The Kaka’i call themselves ahl al haqq, which means “people of truth”. They are a Kurdish people group, living mainly in Iraq and Iran, with over 5 million members who speak Kurdish, Arabic and Farsi. Kaka’i men are identified by their large mustaches, which they wear proudly as a symbol of their religion.

Officially, they are registered as Muslims and Islamic Sharia law is forced on them. However, they prefer to follow their own secret religion, known as Yarsanism, a syncretic belief system that is similar to Sufism, but not well understood as it is forbidden to talk about. Yarsanism was founded in the late 14th century and was heavily influenced by Islamic mysticism. Like Sufis, the Kaka’i desire to have a personal relationship with God. Kaka’i men and women are enthusiastic musicians and love to sing their songs together in weekly meetings. As a despised minority, they feel very connected with Christians in their countries, and many have pictures representing Jesus in their homes. However, it is difficult for the Kaka’i to follow Jesus as this is seen as rejection of their faith, family and community.

Oriental-style hospitality is practiced extensively among the Kaka’i. Even if they are poor and don’t possess much, their honor compels them to give.
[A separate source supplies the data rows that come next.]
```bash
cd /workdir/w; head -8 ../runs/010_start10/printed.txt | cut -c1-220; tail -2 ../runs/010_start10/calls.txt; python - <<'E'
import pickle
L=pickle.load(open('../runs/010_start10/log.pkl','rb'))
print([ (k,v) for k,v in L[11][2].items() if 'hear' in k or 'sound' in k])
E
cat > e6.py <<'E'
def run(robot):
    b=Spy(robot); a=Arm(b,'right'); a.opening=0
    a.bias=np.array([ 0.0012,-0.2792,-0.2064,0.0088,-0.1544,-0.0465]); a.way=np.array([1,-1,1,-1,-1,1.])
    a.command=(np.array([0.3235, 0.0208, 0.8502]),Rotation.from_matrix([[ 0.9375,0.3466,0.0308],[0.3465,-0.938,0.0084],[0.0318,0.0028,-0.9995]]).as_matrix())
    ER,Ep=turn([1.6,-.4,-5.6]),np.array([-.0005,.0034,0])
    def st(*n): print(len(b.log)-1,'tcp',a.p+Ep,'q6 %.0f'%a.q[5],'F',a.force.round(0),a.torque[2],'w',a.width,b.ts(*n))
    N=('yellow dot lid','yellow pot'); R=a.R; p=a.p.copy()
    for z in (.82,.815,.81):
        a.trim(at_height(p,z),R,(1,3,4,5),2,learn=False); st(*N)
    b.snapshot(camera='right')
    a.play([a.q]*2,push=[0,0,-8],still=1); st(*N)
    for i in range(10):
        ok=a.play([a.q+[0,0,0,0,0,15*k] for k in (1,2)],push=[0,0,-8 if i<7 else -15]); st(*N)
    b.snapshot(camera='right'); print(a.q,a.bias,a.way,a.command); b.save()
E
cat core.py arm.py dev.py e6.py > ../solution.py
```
A guest cannot pass a Kaka’i house without drinking refreshments and coffee and having something to eat.


  • Officially unrecognized by their governments, the Kaka’i are vulnerable to discrimination and harassment and need support to live peacefully and successfully.

  • Mystics long for intimate connection with God and a revelation of the spiritual world. Pray for them using 1 Corinthians 2:10–13 as inspiration.

  • A few Kaka’i are already followers of Christ. Pray for them to bring light and truth to this people of truth (John 8:12).